The Initial Data Set
In the current study, it was the authors' original intent to include the IPO prospectus data and ensuing data through 1995, but reality reared its head. The IPO documents are just now filtering into the office. In addition, the amount of time needed to do content analysis for each firm, each year is quite long. While it is the authors' intent to complete the data collection and analysis, this paper reports on only the initial findings of a subset of the database. This data set is limited to software firms (SIC 7273 - Prepackaged Software). There are 19 firms within the 57 observations in the reported data set. The content analysis was limited to three years, 1992 through 1994.
Due to the current size of the data set, the results can only be viewed as tentative. Over the three year period, 1992 through 1994, software firms which had material stock ownership by venture capital firms were larger than firms that reported no such ownership. Growth rates were a different matter. The presence of venture firm ownership did not result in more rapid growth rates. Firms which had evidenced management turmoil (changes in officers, and/or directors) were smaller and experienced lower growth than firms which did not. The regression of the strategy factor scores on size and growth of the firms revealed that significant relationships existed between strategies and firm size. and growth. Some firms' strategies appeared more effective than others. The amount of size variances explained by the strategy factors were approximately forty percent and the findings were significant to the 0.0001 level.
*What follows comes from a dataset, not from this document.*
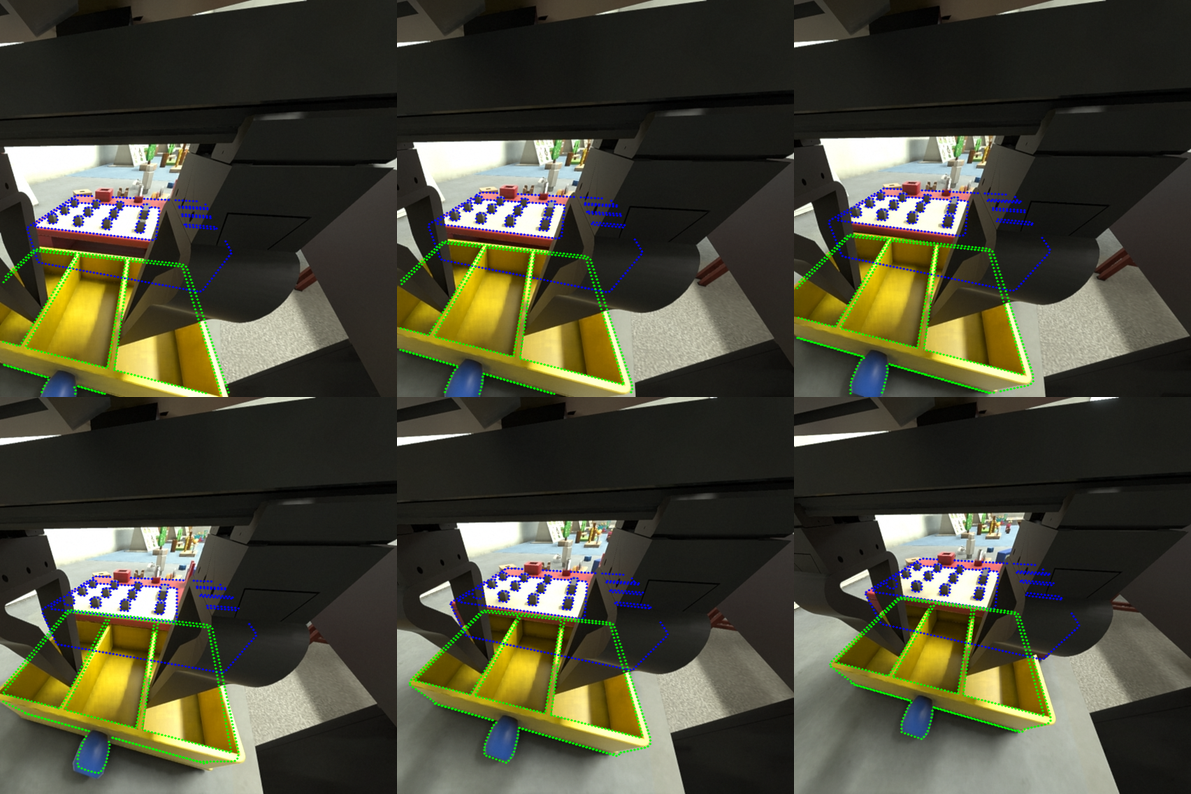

It appears that venture capitalists invest in larger firms, but their presence does not result in faster revenue growth. It appears that management turmoil results in lower revenues. By utilizing content analysis of public documents, the risk in predicting growth rates can be reduced.
The IPO data is presently being content analyzed and will be subsequently included in the data sets. Additional firms are also being included. As the data sets are enlarged four longitudinal studies will be completed comparing and contrasting firms' behaviors and the relationships among revenue, growth rates, and outcomes. Additional factor analyses will be performed to further elucidate the relationships with strategies.